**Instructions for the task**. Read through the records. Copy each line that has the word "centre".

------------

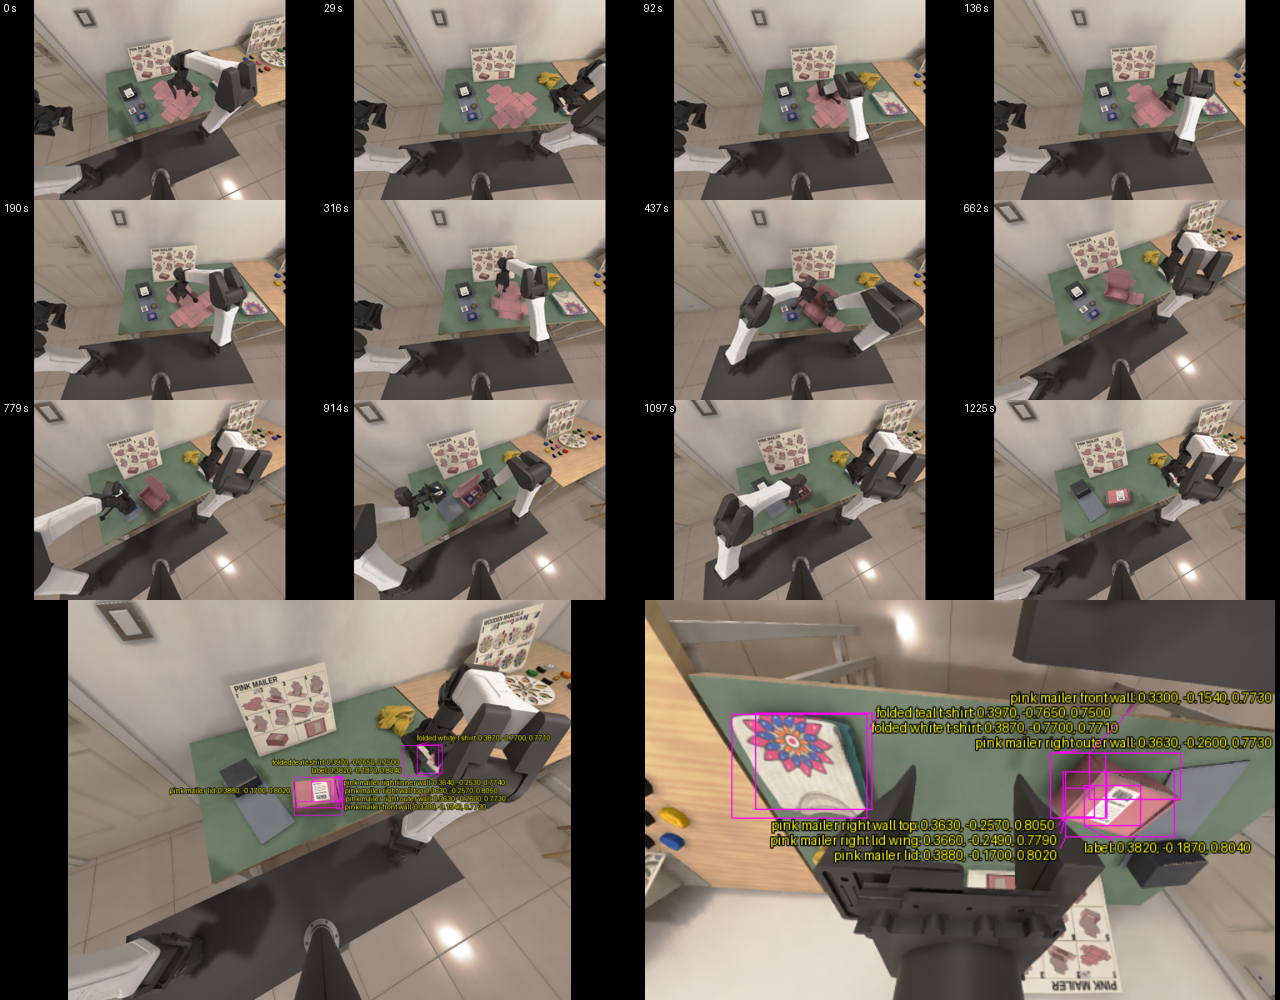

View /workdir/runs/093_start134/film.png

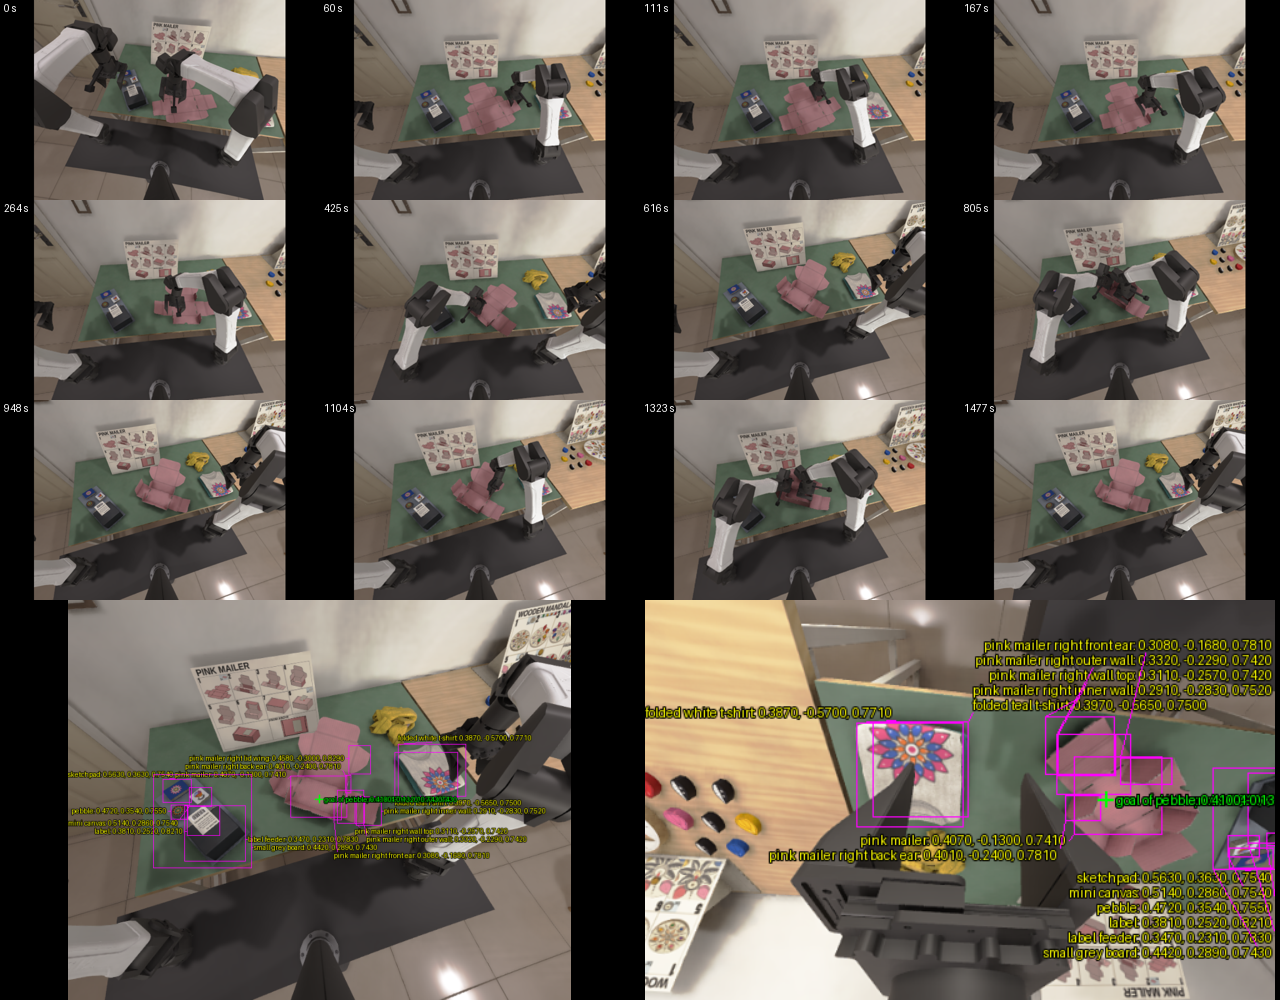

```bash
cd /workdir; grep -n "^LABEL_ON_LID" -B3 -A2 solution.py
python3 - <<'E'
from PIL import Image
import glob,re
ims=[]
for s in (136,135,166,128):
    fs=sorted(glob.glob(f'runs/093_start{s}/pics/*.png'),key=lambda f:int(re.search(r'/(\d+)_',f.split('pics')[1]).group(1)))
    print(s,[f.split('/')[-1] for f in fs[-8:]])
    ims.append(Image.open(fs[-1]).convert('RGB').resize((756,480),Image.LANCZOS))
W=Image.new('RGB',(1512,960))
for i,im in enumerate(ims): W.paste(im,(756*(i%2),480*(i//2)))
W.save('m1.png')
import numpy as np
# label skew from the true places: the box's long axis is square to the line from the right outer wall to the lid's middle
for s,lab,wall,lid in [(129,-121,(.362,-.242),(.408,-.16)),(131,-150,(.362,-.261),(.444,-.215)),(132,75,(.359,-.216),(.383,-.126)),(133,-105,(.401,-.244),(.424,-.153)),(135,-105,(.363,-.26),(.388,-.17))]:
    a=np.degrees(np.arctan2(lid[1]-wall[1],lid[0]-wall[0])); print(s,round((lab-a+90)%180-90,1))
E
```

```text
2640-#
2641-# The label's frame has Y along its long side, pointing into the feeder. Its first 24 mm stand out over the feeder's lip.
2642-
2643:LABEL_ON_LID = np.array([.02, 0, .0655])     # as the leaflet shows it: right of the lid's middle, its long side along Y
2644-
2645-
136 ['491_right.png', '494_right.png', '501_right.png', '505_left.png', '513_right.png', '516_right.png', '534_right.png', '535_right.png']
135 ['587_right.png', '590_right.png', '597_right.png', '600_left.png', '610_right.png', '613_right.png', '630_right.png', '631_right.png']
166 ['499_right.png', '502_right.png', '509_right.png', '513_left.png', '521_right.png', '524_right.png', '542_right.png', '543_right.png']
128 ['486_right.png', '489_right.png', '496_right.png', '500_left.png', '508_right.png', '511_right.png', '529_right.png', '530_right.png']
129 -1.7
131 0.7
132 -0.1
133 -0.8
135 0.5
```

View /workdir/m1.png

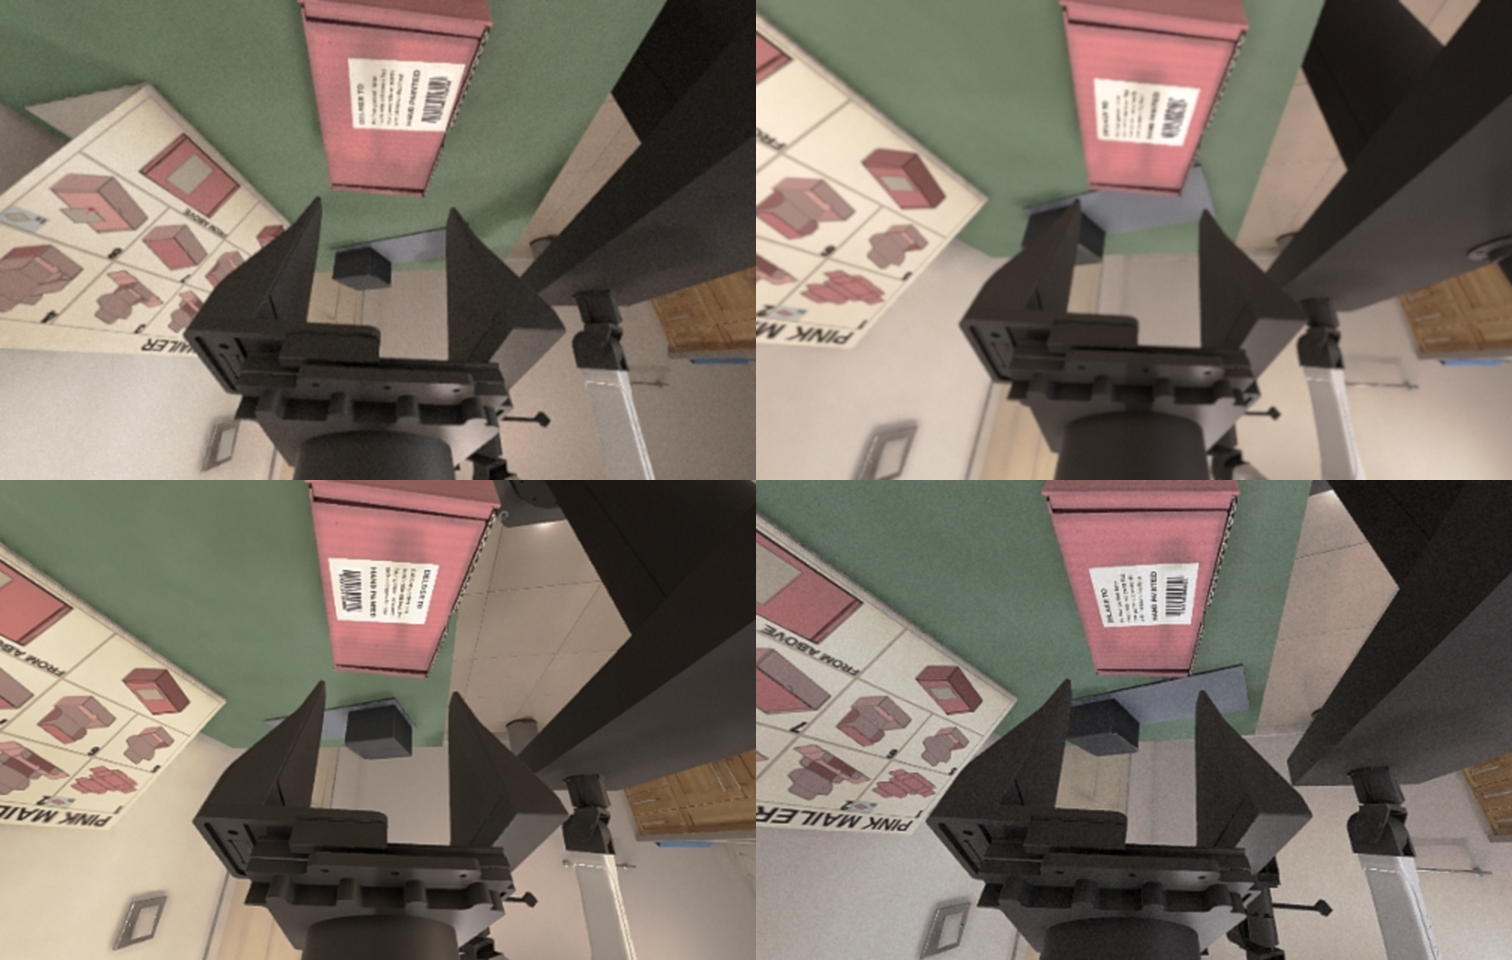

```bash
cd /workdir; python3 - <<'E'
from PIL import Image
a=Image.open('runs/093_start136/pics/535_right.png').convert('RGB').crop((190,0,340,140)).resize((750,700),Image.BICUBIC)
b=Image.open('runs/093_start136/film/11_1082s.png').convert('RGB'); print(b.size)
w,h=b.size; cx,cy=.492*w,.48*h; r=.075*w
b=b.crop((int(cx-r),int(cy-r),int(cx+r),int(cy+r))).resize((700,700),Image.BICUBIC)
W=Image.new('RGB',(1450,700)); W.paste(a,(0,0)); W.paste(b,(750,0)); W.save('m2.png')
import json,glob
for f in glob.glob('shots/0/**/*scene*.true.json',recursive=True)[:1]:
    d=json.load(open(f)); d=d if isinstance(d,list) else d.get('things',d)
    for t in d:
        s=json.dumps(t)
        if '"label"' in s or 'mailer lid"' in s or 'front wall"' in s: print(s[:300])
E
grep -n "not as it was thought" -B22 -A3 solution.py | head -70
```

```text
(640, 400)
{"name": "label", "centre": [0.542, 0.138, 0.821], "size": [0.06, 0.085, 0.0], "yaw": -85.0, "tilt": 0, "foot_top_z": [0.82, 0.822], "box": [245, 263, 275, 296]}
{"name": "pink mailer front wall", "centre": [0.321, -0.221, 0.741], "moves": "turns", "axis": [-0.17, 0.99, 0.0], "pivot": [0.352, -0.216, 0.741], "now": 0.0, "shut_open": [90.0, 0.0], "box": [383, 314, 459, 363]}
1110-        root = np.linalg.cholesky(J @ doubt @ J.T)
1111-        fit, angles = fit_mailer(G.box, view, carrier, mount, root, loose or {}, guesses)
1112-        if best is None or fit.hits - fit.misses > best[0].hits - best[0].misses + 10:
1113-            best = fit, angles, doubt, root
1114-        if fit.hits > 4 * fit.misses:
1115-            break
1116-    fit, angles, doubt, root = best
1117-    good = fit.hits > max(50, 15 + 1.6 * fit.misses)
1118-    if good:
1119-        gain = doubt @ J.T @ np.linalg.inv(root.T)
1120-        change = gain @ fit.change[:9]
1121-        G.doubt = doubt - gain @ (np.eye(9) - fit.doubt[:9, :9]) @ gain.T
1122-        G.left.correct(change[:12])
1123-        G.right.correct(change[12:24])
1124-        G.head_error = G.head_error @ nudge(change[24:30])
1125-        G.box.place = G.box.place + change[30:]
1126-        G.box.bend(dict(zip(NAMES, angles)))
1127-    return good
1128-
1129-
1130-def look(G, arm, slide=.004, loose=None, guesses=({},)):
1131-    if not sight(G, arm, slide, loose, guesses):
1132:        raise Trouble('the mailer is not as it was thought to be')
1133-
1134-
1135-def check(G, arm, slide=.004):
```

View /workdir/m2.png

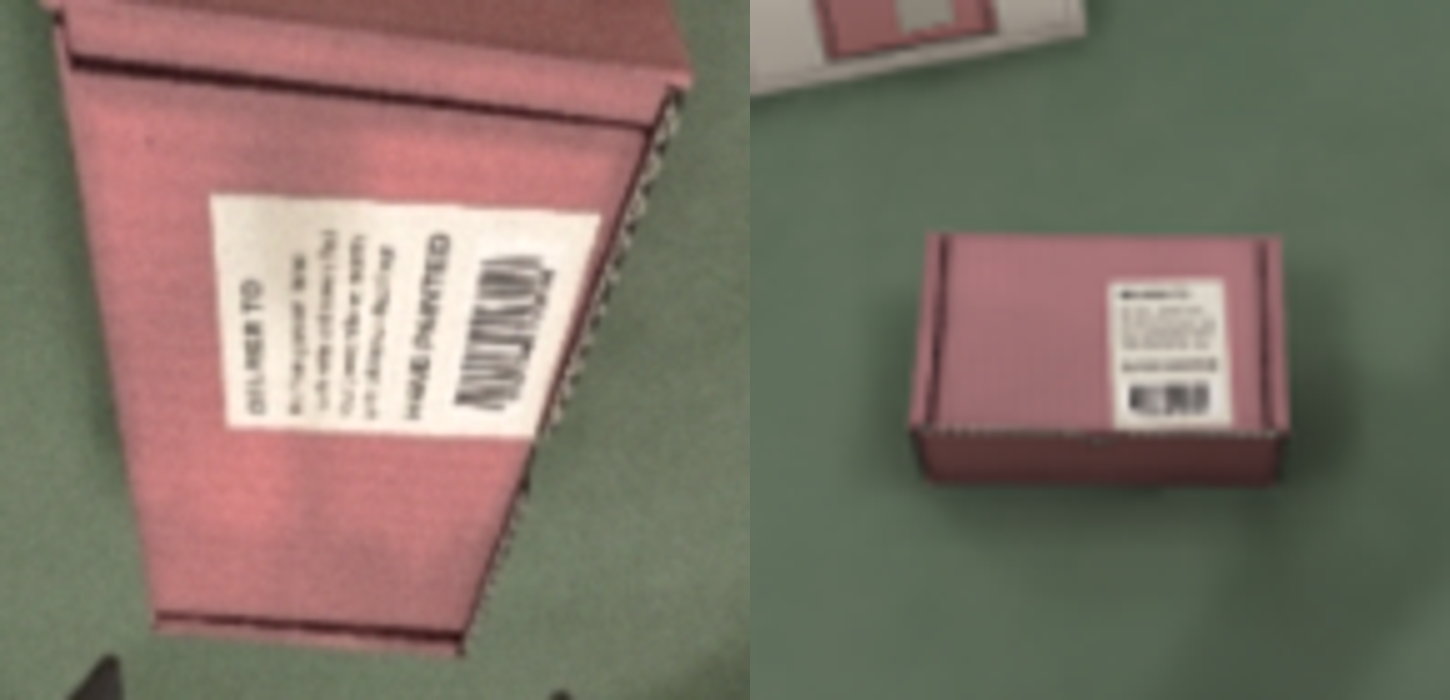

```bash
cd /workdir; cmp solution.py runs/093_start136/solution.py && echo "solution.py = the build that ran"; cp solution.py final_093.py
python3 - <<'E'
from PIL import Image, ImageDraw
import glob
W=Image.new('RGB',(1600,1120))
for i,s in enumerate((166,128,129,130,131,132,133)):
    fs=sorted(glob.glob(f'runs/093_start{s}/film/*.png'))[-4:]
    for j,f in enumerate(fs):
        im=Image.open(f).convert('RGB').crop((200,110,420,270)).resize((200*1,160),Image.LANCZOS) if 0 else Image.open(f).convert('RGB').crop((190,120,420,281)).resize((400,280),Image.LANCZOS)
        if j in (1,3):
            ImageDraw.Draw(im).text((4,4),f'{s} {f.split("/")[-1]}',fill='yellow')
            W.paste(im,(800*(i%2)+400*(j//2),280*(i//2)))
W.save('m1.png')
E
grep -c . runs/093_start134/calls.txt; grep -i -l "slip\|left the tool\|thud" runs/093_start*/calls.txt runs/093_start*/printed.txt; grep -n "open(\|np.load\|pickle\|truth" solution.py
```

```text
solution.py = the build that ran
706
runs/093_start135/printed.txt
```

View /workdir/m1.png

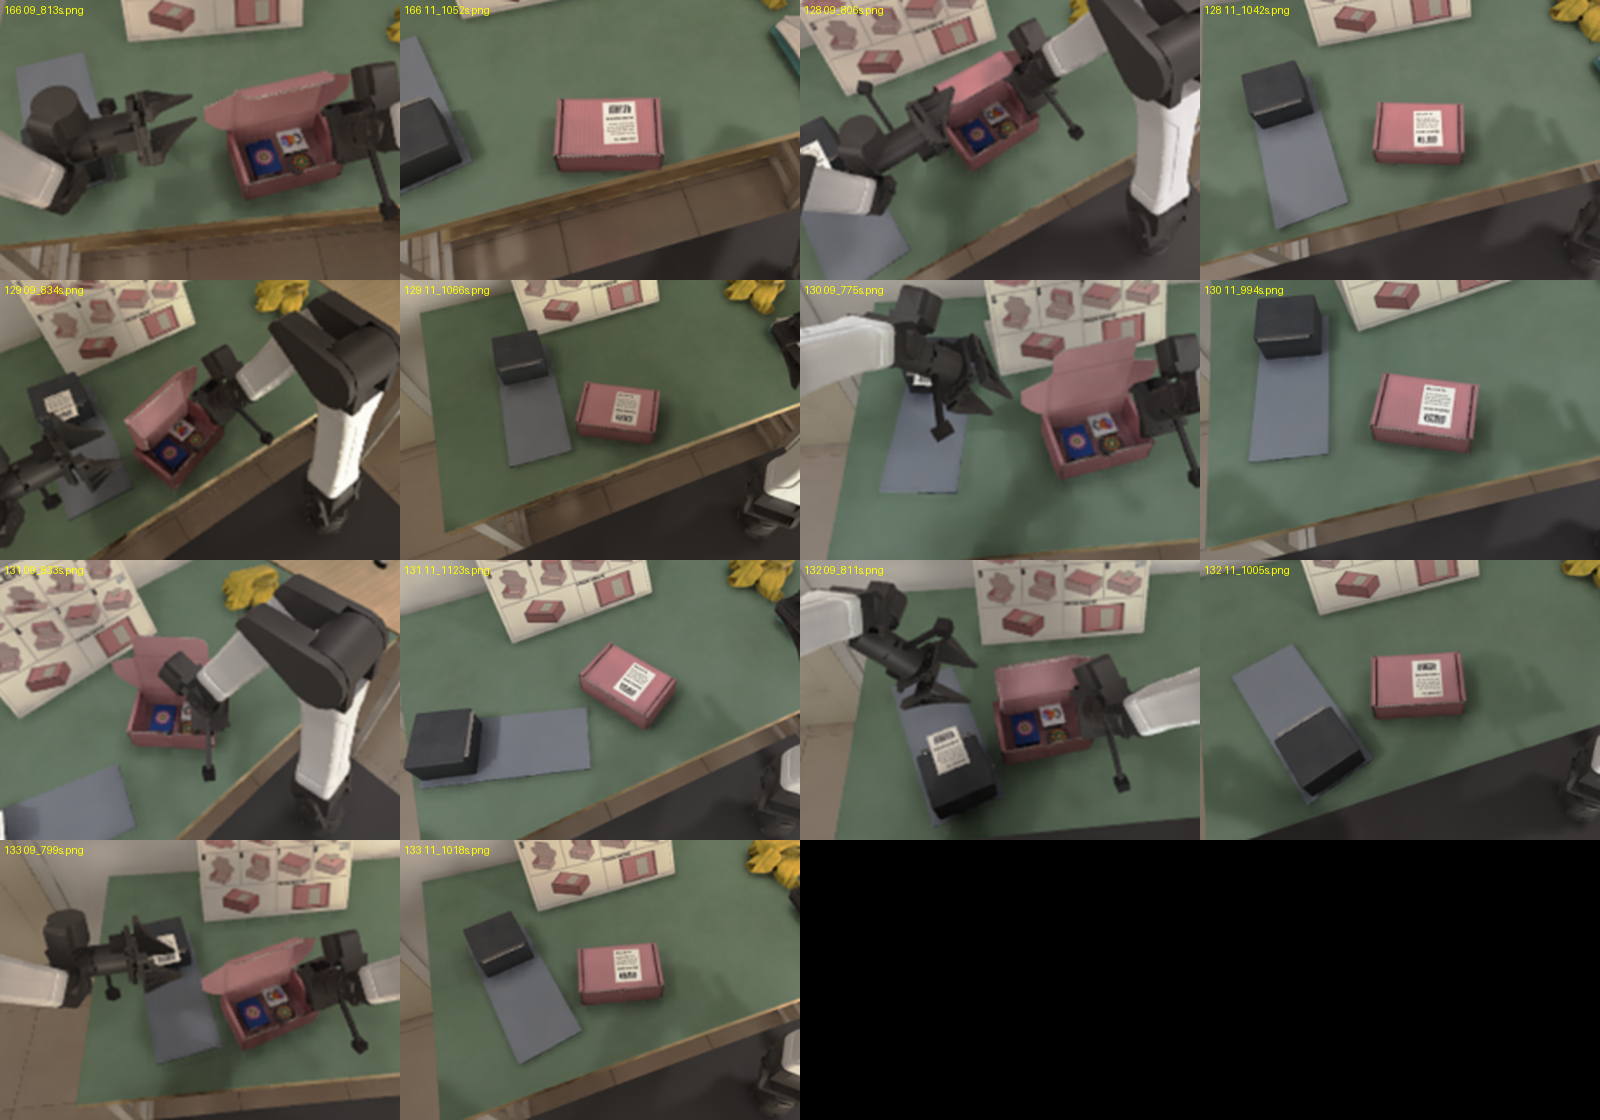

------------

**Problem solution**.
{"name": "label", "centre": [0.542, 0.138, 0.821], "size": [0.06, 0.085, 0.0], "yaw": -85.0, "tilt": 0, "foot_top_z": [0.82, 0.822], "box": [245, 263, 275, 296]}
{"name": "pink mailer front wall", "centre": [0.321, -0.221, 0.741], "moves": "turns", "axis": [-0.17, 0.99, 0.0], "pivot": [0.352, -0.216, 0.741], "now": 0.0, "shut_open": [90.0, 0.0], "box": [383, 314, 459, 363]}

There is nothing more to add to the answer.